Malgré les mesures du gouvernement pour développer l’autosuffisance alimentaire du pays, des difficultés structurelles persistent. En raison notamment d’une balance commerciale fortement déficitaire, l’Éthiopie se trouve en pénurie structurelle de devises et se voit contrainte d’exporter (majoritairement des denrées primaires agricoles) « à tout prix ». Cette priorisation des exportations entre en concurrence avec la volonté de développer les capacités de transformation locale. Ainsi, la majorité des transformateurs des produits de base fonctionnent en sous capacité en raison de pénuries de produits agricoles de base. De plus, le manque de standardisation des produits agricoles et de structures d’évaluation et de suivi de la qualité pendant le processus d'agrégation, le manque de structuration des filières (canaux de commercialisation formels, contractualisation) entre les différents maillons de la chaine de valeur agricole (producteurs, transformateurs, distributeurs) entravent la traçabilité et la qualité sanitaire des produits (teneur en aflatoxines notamment) et limitent l‘approvisionnement local, en quantité et qualité, des unités de transformation locales.
Néanmoins, le secteur agroalimentaire en Éthiopie présente de nombreuses opportunités. Le secteur a des besoins en machineries diverses pour la torréfaction et le traitement du café, la transformation du lait, la transformation du poulet, l'engraissement du bétail et les abattoirs, la production d'aliments pour animaux et poulets, l'extraction et le traitement du jus, le traitement des tomates et des pommes de terre, le traitement de la farine, la boulangerie, la fabrication de pâtes ainsi que des machines pour l'extraction, la filtration et le traitement des huiles alimentaires, la fourniture d'une chaîne du froid, d'une technologie post-récolte, d'une technologie de conservation mobile et d'installations de stockage ainsi que des technologies de traitement du sucre et diverses machines.

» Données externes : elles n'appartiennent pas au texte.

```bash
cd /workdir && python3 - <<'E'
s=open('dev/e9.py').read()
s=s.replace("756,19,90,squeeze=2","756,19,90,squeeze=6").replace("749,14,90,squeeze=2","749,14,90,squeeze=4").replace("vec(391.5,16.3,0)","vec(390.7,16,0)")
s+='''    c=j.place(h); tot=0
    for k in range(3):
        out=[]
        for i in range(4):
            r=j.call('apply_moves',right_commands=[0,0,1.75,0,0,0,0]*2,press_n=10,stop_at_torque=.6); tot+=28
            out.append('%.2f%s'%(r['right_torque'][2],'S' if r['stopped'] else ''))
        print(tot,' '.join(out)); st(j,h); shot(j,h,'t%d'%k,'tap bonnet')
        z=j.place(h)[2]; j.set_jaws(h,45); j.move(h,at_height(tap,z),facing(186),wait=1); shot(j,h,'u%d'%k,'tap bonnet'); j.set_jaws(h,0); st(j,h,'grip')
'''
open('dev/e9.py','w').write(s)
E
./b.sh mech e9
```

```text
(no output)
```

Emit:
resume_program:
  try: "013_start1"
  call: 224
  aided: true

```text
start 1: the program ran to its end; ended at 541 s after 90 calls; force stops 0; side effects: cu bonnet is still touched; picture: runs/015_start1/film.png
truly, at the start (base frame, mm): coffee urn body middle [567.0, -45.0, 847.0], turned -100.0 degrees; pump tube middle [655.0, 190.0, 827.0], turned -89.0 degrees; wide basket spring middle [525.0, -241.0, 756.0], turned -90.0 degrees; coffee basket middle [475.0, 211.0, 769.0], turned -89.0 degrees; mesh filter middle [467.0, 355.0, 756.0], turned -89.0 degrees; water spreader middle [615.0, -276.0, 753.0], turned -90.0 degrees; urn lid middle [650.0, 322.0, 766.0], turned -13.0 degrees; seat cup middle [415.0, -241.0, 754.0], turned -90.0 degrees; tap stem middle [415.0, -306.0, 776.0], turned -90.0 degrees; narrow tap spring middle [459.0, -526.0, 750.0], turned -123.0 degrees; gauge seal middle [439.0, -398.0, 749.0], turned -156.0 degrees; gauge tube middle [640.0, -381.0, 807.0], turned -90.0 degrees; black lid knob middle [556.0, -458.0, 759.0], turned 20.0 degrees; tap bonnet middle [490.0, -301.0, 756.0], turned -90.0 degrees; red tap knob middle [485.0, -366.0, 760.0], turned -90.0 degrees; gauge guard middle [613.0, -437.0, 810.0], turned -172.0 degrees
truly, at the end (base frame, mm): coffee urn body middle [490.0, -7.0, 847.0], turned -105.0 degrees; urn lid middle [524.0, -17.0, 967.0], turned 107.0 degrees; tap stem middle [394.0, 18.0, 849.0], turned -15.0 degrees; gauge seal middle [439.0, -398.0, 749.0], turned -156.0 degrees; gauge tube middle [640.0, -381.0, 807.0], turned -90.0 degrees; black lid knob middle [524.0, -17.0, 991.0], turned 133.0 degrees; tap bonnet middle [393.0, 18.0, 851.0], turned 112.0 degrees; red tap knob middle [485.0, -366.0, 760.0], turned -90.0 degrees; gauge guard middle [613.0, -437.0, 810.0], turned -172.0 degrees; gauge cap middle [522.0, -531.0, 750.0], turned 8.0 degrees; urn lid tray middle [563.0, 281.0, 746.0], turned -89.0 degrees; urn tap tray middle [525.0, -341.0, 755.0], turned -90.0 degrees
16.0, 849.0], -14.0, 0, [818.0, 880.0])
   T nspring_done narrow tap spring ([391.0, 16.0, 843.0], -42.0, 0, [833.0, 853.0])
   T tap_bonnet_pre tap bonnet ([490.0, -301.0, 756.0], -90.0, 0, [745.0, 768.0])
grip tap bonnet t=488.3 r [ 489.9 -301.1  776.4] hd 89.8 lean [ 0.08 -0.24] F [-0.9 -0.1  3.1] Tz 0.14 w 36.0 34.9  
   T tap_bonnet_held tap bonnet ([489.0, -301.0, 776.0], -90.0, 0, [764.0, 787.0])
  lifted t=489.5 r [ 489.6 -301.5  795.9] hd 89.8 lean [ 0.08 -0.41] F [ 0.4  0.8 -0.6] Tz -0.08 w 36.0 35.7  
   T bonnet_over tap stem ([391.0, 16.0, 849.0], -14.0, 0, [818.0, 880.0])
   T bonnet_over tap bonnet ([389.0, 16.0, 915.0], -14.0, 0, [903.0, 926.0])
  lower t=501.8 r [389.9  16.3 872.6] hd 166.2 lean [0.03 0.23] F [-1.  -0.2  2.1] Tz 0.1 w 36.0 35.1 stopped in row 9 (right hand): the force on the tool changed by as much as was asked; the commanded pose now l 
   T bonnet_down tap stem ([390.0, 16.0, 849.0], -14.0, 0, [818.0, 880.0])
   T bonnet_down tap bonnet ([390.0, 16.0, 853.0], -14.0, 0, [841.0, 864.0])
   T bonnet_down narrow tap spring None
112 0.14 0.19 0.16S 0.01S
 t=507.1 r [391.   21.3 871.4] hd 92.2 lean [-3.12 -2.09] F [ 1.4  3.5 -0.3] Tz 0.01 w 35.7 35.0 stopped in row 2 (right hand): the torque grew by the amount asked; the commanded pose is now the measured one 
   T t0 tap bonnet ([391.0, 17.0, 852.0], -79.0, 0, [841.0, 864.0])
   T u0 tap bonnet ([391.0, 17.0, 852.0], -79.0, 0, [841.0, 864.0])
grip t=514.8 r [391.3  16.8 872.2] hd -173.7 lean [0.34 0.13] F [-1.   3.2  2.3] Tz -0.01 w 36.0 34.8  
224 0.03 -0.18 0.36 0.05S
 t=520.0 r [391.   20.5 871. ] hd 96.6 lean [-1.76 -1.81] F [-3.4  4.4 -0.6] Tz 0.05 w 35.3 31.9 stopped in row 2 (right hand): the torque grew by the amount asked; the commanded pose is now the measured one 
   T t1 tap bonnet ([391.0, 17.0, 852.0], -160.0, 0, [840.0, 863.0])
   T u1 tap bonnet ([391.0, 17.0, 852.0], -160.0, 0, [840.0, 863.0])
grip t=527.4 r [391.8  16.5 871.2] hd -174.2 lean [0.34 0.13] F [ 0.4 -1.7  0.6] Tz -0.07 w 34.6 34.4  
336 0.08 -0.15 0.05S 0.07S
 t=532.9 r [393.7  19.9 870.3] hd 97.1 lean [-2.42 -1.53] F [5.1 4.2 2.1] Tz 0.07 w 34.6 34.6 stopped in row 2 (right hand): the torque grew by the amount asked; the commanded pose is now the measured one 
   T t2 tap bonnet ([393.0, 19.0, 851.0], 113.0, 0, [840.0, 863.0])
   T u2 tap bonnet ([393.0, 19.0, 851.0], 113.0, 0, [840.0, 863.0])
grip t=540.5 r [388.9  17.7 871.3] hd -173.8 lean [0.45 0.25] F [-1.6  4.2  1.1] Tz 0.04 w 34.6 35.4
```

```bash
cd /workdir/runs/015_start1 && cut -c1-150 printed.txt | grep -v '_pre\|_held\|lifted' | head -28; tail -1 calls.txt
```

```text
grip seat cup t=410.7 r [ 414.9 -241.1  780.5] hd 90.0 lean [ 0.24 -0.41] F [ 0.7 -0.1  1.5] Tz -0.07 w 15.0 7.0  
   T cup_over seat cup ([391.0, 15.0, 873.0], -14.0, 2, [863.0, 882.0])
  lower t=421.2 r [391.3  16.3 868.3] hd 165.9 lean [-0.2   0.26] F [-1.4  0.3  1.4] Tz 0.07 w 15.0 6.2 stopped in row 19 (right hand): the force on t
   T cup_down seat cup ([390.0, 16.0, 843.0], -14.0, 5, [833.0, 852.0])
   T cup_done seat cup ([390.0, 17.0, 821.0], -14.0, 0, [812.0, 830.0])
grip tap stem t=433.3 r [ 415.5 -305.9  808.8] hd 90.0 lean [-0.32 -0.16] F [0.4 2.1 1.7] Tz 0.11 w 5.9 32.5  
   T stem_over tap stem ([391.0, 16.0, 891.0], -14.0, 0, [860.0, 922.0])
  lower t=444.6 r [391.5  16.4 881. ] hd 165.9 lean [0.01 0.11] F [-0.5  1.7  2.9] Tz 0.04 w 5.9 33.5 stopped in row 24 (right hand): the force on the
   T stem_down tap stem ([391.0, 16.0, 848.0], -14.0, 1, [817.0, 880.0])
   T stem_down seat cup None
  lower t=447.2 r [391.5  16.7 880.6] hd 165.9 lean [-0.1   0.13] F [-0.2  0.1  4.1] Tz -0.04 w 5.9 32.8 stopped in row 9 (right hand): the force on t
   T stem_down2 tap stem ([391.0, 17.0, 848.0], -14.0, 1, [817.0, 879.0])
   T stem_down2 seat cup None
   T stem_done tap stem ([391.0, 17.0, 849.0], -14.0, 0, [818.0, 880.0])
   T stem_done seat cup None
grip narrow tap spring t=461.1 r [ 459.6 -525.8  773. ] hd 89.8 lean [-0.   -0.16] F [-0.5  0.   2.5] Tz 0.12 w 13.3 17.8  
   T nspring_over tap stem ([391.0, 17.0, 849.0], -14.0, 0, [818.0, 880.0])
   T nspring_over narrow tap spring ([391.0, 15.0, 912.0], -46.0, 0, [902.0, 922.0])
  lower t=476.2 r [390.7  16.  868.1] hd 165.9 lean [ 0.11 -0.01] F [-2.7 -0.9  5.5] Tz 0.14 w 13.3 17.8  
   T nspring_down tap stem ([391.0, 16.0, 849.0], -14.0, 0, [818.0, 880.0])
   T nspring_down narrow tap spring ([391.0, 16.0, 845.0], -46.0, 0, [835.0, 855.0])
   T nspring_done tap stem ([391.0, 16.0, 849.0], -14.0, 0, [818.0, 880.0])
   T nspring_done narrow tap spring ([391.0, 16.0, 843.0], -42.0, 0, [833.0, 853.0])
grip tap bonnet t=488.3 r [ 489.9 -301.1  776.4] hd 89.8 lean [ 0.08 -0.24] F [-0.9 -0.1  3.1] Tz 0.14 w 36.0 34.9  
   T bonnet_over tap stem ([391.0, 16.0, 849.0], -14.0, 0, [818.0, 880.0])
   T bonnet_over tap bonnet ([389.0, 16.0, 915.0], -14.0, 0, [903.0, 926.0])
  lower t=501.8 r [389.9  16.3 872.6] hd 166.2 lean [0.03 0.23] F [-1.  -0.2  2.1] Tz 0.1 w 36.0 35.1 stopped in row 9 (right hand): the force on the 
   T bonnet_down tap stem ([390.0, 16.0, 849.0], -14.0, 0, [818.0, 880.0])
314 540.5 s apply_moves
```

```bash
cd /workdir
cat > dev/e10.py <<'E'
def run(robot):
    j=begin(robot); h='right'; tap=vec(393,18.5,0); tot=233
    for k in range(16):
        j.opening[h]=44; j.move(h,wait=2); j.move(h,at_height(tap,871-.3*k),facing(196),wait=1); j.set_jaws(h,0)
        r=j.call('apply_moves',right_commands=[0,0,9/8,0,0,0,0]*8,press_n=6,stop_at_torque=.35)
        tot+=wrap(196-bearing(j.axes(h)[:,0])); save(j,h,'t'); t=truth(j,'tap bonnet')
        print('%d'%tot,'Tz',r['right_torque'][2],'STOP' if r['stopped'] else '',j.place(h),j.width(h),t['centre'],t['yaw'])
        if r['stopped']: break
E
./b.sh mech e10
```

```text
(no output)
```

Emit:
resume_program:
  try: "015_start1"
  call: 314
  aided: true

[1] L’objectif de cette suspension et la condition de la reprise sont la mise en place d’un ensemble de garanties et de contrôles pour éviter le détournement des denrées alimentaires dans le pays. Cette interruption intervient après celle décidée par l’agence américaine de développement USAID, premier contributeur du pays à l’aide alimentaire (1,4 Md USD de dons sur l’année 2022). USAID a en effet mené une enquête constatant des détournements de l’aide alimentaire à l’échelle du pays. Les deux organisations attendent des mesures drastiques et exceptionnelles de la part du gouvernement central et des gouvernements régionaux avant de rétablir leur soutien. L’enjeu est de taille pour le pays, dont plus de 16 % de la population, à savoir 20 M de personnes, dépendent directement de ces denrées dans un contexte où les conflits internes et les sécheresses à répétition fragilisent la production agricole locale. A ce jour, les rapports d’USAID ne désignent aucun coupable nommément mais mettraient en évidence le caractère massif et systématique des mécanismes incriminés.
[2] Créée en 2020, cette usine d’une capacité de production de 80 000 pains/heure. Néanmoins, cette inauguration s’est suivie par une pénurie de pain en ville pendant 2-3 jours, témoignant de l’insuffisance des intrants dans le pays.